Since December 2007, as many as 60 tenders under NHDP 3, the largest national highway project meant to connect towns and cities of importance with four-lane roads, have been on hold because of this clause in the RFQ document, which has been challenged by a host of highway developers, including the NHBF. “When the highway projects first started, there were probably only three-four such companies,” says NHBF’s Murali. “Over the years, through a process of capacity building, this number has gone up to 150. If the intention of this clause is to weed out non-serious bidders, why would companies want to spend Rs 1-2 crore to process documents just to qualify for bidding?”
(Pic by Tribhuwan Sharma)
The Delhi High Court, which has not accepted the developers’ plea, said in November that the deletion of the clause at this late stage would be like “changing the rules of the game mid-way”, and that this would further delay the awarding of contracts for projects of national importance. The finance ministry endorses this view as the bidding process has already reached an advanced stage. “This clause has been deleted from future highway tenders,” admits S.V. Patwardhan, chief executive director of Madhucon Projects. “However, now things are different. Given the current financial situation, banks are not funding projects. A tacit ‘wait and watch’ approach has been adopted.”

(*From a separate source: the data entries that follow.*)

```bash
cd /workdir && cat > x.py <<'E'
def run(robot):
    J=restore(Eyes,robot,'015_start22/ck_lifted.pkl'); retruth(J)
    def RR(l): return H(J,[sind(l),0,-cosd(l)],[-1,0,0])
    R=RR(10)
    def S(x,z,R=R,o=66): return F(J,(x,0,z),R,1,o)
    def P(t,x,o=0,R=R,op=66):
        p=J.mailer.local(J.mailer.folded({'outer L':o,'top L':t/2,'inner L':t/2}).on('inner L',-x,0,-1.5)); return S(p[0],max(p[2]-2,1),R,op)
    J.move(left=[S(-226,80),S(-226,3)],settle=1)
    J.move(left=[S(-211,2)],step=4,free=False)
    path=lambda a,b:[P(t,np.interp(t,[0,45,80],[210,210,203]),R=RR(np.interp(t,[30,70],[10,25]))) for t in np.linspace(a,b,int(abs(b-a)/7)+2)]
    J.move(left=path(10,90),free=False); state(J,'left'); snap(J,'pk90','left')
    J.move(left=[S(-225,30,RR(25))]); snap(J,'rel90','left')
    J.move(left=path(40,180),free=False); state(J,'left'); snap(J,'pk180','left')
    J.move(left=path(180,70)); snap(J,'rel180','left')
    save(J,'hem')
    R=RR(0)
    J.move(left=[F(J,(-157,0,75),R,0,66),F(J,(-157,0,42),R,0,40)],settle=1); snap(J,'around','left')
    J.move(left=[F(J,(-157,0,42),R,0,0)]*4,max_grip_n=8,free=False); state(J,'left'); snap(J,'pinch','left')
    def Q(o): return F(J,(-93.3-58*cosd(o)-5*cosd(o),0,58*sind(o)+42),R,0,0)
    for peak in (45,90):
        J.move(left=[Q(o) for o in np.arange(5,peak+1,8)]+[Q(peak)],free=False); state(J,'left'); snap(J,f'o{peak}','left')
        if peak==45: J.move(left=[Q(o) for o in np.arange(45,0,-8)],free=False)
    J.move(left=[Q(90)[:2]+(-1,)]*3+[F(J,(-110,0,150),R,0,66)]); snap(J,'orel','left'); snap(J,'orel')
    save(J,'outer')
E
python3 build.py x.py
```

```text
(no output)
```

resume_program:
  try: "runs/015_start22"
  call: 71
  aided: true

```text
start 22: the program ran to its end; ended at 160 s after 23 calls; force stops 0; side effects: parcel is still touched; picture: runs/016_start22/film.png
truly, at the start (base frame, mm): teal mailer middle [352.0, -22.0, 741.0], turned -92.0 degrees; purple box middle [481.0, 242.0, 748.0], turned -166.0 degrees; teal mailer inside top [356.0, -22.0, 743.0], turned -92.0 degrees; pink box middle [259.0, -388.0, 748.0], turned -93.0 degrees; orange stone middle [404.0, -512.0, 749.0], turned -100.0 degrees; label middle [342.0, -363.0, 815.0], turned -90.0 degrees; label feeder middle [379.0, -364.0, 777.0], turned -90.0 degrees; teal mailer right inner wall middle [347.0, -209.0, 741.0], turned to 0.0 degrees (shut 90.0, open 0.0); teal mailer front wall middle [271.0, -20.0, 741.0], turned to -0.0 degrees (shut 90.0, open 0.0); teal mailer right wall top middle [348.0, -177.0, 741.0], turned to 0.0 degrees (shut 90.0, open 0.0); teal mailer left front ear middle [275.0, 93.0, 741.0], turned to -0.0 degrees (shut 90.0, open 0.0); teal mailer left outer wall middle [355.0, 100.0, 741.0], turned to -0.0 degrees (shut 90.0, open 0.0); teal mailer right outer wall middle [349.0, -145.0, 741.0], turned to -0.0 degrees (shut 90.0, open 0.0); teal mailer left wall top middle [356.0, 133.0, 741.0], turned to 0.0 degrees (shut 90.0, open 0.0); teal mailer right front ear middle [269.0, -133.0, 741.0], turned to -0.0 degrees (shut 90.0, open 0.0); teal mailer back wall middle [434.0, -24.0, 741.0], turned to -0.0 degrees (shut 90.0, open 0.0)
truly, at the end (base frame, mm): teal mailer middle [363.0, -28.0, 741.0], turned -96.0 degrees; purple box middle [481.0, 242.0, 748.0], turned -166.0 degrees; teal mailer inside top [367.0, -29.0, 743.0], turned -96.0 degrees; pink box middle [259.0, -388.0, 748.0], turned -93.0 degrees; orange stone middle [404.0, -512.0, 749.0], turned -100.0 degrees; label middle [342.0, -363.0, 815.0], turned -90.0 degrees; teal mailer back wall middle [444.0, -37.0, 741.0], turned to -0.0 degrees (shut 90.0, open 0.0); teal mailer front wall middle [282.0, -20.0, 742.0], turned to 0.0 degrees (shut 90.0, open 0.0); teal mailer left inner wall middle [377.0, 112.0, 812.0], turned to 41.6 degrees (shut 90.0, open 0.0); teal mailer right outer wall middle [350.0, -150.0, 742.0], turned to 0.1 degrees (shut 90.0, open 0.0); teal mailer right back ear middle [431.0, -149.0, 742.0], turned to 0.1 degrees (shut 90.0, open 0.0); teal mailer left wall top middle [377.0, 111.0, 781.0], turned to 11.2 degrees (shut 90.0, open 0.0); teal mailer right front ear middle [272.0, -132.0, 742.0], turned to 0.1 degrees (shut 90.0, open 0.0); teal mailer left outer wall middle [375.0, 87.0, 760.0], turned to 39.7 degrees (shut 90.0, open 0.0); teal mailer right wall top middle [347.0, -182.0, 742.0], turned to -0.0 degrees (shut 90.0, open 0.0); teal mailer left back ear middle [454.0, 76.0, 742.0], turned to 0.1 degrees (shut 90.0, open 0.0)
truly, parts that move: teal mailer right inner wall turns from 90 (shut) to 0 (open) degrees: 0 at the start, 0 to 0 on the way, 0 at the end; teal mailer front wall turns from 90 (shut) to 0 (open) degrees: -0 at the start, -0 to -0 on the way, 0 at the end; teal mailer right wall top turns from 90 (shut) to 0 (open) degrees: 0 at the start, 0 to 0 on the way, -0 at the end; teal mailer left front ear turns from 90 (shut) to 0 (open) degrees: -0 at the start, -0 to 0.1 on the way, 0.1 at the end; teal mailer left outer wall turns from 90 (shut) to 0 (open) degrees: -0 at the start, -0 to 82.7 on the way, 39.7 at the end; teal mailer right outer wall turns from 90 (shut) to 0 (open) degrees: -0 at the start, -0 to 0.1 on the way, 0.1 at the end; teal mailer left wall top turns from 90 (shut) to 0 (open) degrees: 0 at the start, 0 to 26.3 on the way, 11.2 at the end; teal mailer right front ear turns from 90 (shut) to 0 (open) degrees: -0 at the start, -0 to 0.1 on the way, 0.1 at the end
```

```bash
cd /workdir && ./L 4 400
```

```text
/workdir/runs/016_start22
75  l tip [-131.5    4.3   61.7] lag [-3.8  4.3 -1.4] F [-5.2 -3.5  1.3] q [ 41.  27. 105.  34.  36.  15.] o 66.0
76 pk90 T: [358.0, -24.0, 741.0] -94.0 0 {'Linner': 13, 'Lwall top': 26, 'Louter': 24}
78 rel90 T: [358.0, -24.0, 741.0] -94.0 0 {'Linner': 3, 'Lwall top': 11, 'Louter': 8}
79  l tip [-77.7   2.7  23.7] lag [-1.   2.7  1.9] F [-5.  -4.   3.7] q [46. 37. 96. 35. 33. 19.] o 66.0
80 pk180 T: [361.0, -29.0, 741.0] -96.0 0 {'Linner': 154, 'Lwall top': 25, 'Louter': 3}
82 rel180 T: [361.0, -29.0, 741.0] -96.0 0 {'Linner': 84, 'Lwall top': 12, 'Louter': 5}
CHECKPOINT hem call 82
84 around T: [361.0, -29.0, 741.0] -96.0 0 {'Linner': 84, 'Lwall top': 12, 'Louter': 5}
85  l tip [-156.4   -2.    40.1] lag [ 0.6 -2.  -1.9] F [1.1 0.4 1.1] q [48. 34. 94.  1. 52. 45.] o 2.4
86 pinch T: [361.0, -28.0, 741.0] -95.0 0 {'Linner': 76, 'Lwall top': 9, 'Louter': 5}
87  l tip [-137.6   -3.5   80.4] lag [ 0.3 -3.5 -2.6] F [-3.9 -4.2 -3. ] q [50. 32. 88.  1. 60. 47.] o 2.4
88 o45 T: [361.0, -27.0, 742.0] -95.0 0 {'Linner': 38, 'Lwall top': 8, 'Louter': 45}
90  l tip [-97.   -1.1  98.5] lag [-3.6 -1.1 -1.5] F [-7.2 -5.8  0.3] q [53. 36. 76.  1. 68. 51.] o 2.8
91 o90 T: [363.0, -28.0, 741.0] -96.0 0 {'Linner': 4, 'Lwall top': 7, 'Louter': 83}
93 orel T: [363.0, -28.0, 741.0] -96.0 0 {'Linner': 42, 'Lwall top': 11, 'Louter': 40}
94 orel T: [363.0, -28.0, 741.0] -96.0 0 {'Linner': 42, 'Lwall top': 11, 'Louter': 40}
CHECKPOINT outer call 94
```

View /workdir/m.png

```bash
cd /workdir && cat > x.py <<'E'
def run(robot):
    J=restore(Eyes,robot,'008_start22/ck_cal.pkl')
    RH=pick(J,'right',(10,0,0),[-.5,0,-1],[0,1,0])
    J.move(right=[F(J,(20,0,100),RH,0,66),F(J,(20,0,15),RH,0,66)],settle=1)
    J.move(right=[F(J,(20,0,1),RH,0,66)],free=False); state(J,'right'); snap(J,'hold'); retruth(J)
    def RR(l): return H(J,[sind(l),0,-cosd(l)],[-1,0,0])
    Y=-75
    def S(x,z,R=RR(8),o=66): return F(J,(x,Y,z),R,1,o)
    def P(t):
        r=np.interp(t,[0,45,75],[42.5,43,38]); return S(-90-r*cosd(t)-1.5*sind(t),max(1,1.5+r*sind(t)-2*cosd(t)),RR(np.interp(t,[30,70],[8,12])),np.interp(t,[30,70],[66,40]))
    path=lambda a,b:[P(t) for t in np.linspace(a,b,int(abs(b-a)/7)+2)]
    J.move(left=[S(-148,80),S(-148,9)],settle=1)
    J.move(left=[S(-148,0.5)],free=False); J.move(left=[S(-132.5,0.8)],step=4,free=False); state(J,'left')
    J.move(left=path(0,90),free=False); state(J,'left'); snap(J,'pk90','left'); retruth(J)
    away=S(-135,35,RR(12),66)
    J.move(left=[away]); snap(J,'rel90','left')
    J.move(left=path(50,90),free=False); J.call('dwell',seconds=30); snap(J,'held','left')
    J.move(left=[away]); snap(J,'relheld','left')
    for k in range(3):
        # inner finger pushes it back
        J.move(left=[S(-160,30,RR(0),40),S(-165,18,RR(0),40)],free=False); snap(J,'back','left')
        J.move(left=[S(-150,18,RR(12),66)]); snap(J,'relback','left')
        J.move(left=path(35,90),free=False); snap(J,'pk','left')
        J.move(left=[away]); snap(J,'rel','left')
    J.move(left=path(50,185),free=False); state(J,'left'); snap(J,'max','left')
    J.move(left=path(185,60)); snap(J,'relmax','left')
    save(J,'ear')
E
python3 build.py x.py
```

A more recent issue is the clubbing of commercial land to ‘cross-subsidise’ an infrastructure project, over and above the new concept of viability gap funding (VGF), where the government offers up to 40 per cent of a project’s cost as a grant to improve its financial viability.
This is not without dangers. While the Maharashtra government refused to stake land for its metro rail project, the Andhra Pradesh government did. Thereafter, the Hyderabad project got mired in controversy over allegations that the winning consortia (Maytas) had unfair advantage as the land clubbed with the project was already owned by the consortia. “It is not a good idea to club commercial land with infrastructure projects as real estate has its own vagaries,” says Chatterjee. Officials agree with this.
More often than not, there is no consensus on the right way forward — whether on MCAs, qualification documents, or even the exact definition of ‘infrastructure’. For instance, while banks follow the Reserve Bank of India’s lead, there is another definition that allows exemptions under the Income Tax Act. Indeed, this issue was flagged off at the PM’s Apex Committee meeting recently, while considering the stimulus package (see box ‘Guiding Light’).
The government is already preparing a policy document to list out the pros and cons of offering land to infrastructure projects. This can be expected to lead to more discussions and, no doubt, more disagreements. Somewhere in this unresolved territory between good intentions and confused policy lies the future of Indian infrastructure. Whatever you can rightly say about India, as economist Joan Robinson once said famously, the opposite is also true.